Disparition forcée de Brahim Aouabdia, enlevé sur son lieu de travail

12.02.2016 ( Modifié le : 10.11.2016 )

L’affaire

TRIAL a saisi au mois d’octobre 2007 le Comité des droits de l’Homme des Nations Unies d’une communication individuelle pour le compte de Mériem Zarzi, épouse Aouabdia. Celle-ci agit au nom de son mari, enlevé le 30 mai 1994 à Constantine, et porté disparu depuis. Cette disparition s’est produite dans le contexte des disparitions massives survenues en Algérie entre 1992 et 1998.

Brahim Aouabdia a été arrêté sur son lieu de travail par la police de Constantine en présence de plusieurs témoins. Il a été conduit au Commissariat central de la ville en compagnie de plusieurs autres personnes arrêtées dans des circonstances similaires.

Suite à son arrestation, son épouse s’est rendue pendant plusieurs jours devant le Commissariat et au Palais de justice dans l’espoir de voir son mari. Elle s’est également régulièrement enquise de sa situation auprès du Parquet. Par la suite, elle a déposé une plainte pour enlèvement et séquestration, sans toutefois obtenir de réponse, et a continué à alerter toutes les instances officielles.

Ce n’est que trois ans plus tard qu’elle a appris des autorités de police que son mari avait été transféré au Centre territorial de recherche et d’investigation (CTRI) de la 5ème région militaire de Constantine le 13 juillet 1994. Sur place cependant, on lui a affirmé n’avoir jamais vu Brahim Aouabdia.

Mme Zarzi et ses enfants n’ont cessé de rechercher leur époux et père et de toute entreprendre pour connaître la vérité sur son sort. La disparition de Brahim Aouabdia leur a également causé de nombreuses tracasseries administratives, ce qui a fini par conduire Mme Zarazi à obtenir une déclaration de décès de son époux, dans le cadre de la Charte pour la paix et la réconciliation de 2006.

Dans sa communication au Comité des droits de l’Homme, Mme Zarazi demande à ce que son mari soit reconnu victime de disparition forcée et que l’Algérie soit reconnue coupable de violation des articles 2 § 3, 6 § 1, 7, 9 § 1, 2, 3 et 4, et des articles 10 et 16 du Pacte international relatif aux droits civils et politiques – PIDCP –  (droit à un recours utile, droit à la vie, interdiction de la torture et des peines ou traitements cruels, inhumains ou dégradants, droit à la liberté et à la sécurité, traitement humain des personnes privées de liberté et droit à la personnalité juridique).

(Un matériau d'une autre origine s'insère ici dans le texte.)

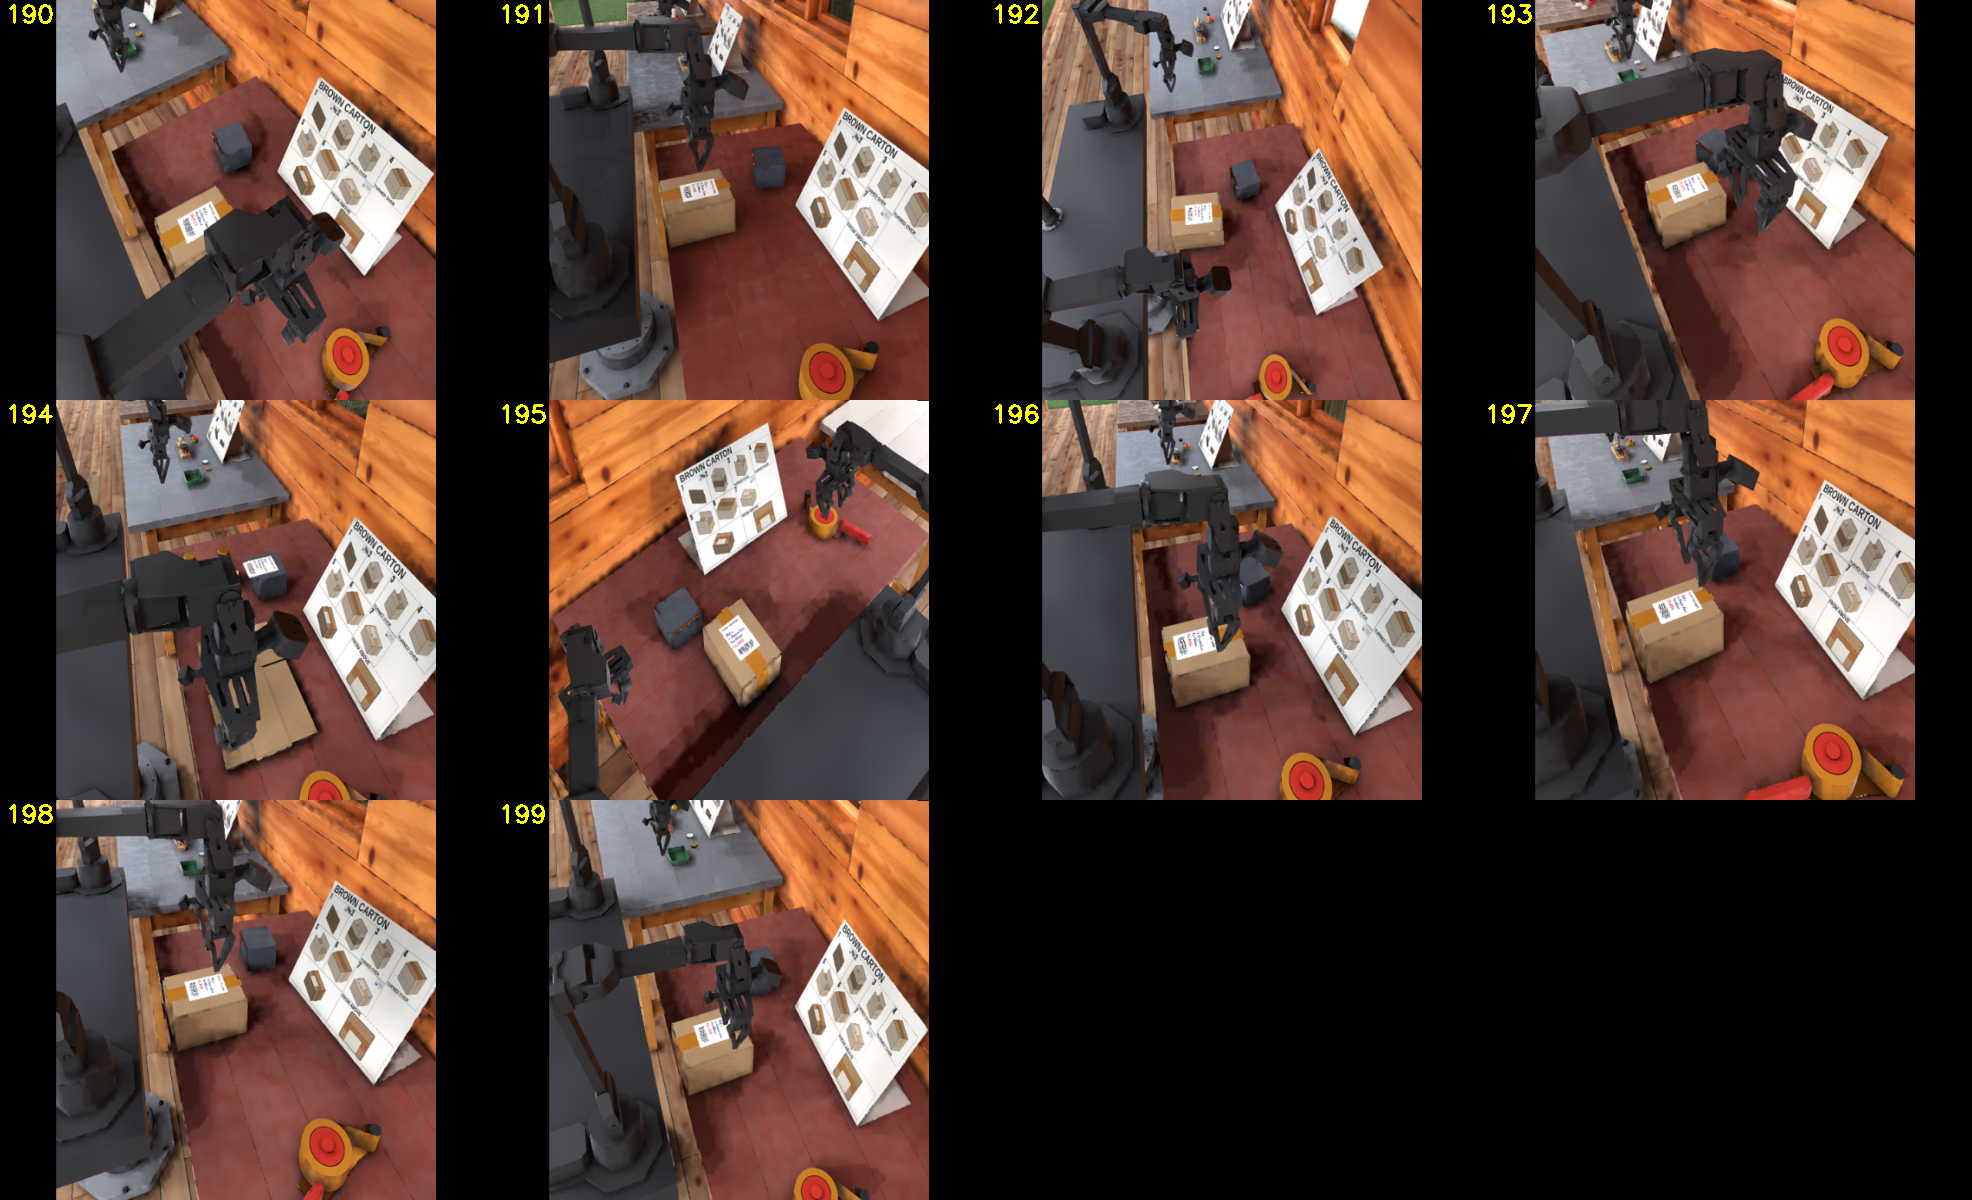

Elle demande également que soit reconnue une violation des articles 2 § 3 et 7 du PIDCP envers elle-même et ses enfants, la disparition de son époux étant la cause d’une longue et douloureuse incertitude pour toute la famille.

 

Le contexte général

7’000 à 20’000 personnes, selon les différentes sources ont été arrêtées ou enlevées par les services de sécurité algériens, tous corps confondus ainsi que par les milices armées par le gouvernement entre 1992 et 1998 et sont portées disparues.

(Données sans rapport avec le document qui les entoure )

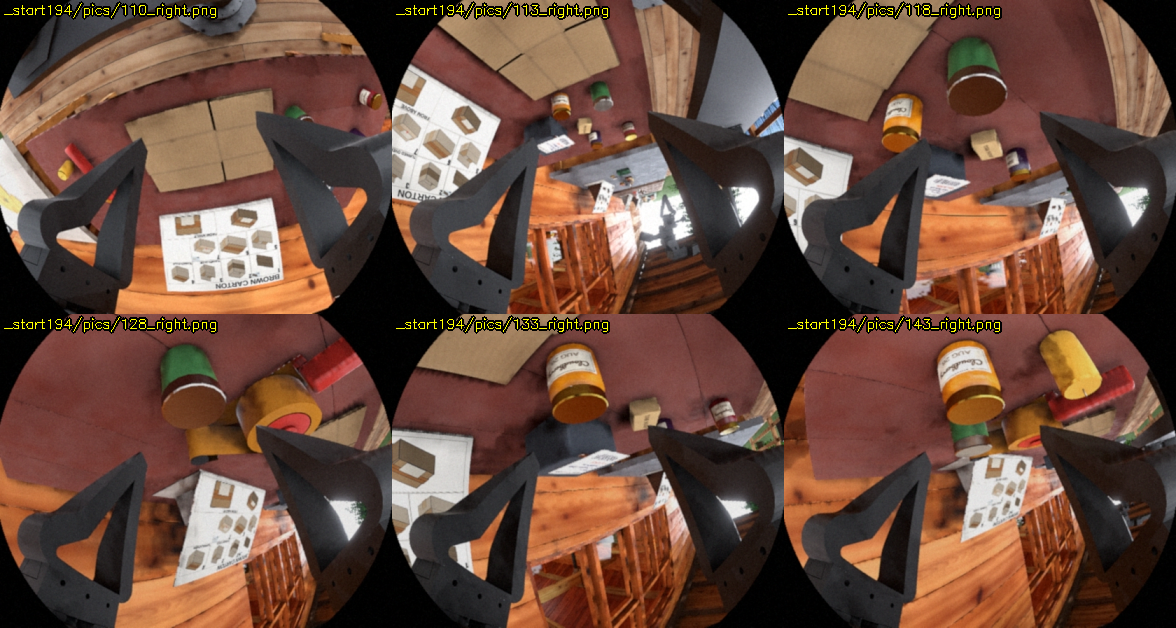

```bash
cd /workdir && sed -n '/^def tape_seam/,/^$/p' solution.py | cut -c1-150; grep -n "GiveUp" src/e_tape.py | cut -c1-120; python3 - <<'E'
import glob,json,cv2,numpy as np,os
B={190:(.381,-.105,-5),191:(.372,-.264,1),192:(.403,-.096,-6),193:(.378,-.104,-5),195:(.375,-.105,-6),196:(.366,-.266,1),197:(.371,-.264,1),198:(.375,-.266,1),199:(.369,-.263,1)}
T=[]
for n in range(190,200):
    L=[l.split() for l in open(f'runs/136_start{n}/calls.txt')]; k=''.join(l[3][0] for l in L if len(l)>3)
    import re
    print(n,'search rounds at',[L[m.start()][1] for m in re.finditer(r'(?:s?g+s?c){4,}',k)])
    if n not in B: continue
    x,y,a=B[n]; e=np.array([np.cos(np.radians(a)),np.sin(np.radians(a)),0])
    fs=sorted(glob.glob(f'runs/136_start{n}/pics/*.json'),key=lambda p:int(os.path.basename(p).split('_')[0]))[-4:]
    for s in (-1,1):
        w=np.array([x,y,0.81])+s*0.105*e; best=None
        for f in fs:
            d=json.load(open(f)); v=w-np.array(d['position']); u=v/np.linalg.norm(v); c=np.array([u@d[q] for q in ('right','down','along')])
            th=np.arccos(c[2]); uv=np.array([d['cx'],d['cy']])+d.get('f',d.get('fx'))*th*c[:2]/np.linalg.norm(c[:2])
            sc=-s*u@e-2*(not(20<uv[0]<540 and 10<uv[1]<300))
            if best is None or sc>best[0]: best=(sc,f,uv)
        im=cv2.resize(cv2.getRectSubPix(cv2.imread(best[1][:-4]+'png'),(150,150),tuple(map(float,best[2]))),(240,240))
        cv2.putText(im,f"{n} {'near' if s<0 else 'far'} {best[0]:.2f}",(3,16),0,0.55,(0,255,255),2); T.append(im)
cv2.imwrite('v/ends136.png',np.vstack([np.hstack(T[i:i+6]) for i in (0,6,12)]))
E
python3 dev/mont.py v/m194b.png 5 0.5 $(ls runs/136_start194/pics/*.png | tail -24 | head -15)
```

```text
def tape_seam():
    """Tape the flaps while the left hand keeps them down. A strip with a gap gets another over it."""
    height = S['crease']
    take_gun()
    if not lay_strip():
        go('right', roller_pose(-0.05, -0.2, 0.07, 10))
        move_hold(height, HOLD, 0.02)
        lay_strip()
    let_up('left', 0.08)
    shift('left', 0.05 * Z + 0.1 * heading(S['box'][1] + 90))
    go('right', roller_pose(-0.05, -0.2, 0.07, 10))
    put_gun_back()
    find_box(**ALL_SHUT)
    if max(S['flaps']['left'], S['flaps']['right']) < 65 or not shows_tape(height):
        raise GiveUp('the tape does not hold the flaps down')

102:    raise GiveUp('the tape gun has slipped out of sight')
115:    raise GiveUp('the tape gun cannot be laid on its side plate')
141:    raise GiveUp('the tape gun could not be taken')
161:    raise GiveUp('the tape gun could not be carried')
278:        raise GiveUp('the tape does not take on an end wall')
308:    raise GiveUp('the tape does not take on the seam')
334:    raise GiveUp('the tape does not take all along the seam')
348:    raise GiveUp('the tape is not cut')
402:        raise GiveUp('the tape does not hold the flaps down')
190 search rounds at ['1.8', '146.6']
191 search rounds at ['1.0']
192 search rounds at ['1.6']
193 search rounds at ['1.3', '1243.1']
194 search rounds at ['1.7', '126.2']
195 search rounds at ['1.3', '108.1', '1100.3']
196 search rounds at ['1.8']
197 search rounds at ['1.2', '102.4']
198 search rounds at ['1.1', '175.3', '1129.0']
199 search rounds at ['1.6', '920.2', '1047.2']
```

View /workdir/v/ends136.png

A ce jour, aucune des familles des victimes de disparitions forcées n’a reçu d’information sur le sort de leurs proches, aucune enquête n’a jamais été ouverte à la suite des plaintes et démarches qu’elles ont effectuées, et, bien que les auteurs et les commanditaires de ces crimes soient connus, aucun d’eux n’a jamais été poursuivi ou inquiété.

 

La décision

Au mois de mai 2011, le Comité des droits de l’homme a communiqué sa décision (appelée « constatations » dans le jargon onusien).

Le Comité a retenu que l’Algérie avait violé les articles 6 § 1, 7, 9, 10 § 1 et 16 du Pacte international relatif aux droits civils et politiques, individuellement ou en lien avec l’article 2 § 3 du Pacte.

Le Comité constate également une violation de l’article 7 du Pacte, individuellement et conjointement avec l’article 2 § 3, à l’égard de l’épouse de la victime et de leurs six enfants.

Le Comité a notamment enjoint l’Algérie de «mener une enquête approfondie et rigoureuse sur la disparition de Brahim Aouabdia», de «fournir à sa famille des informations détaillées quant aux résultats de son enquête», de le libérer immédiatement s’il est toujours détenu au secret ou de restituer sa dépouille à sa famille en cas de décès. Le Comité insiste par ailleurs sur l’obligation qu’a l’Algérie de «poursuivre, juger et punir les responsables des violations commises». L’Algérie doit également indemniser de manière appropriée l’épouse de la victime et sa famille pour les violations subies.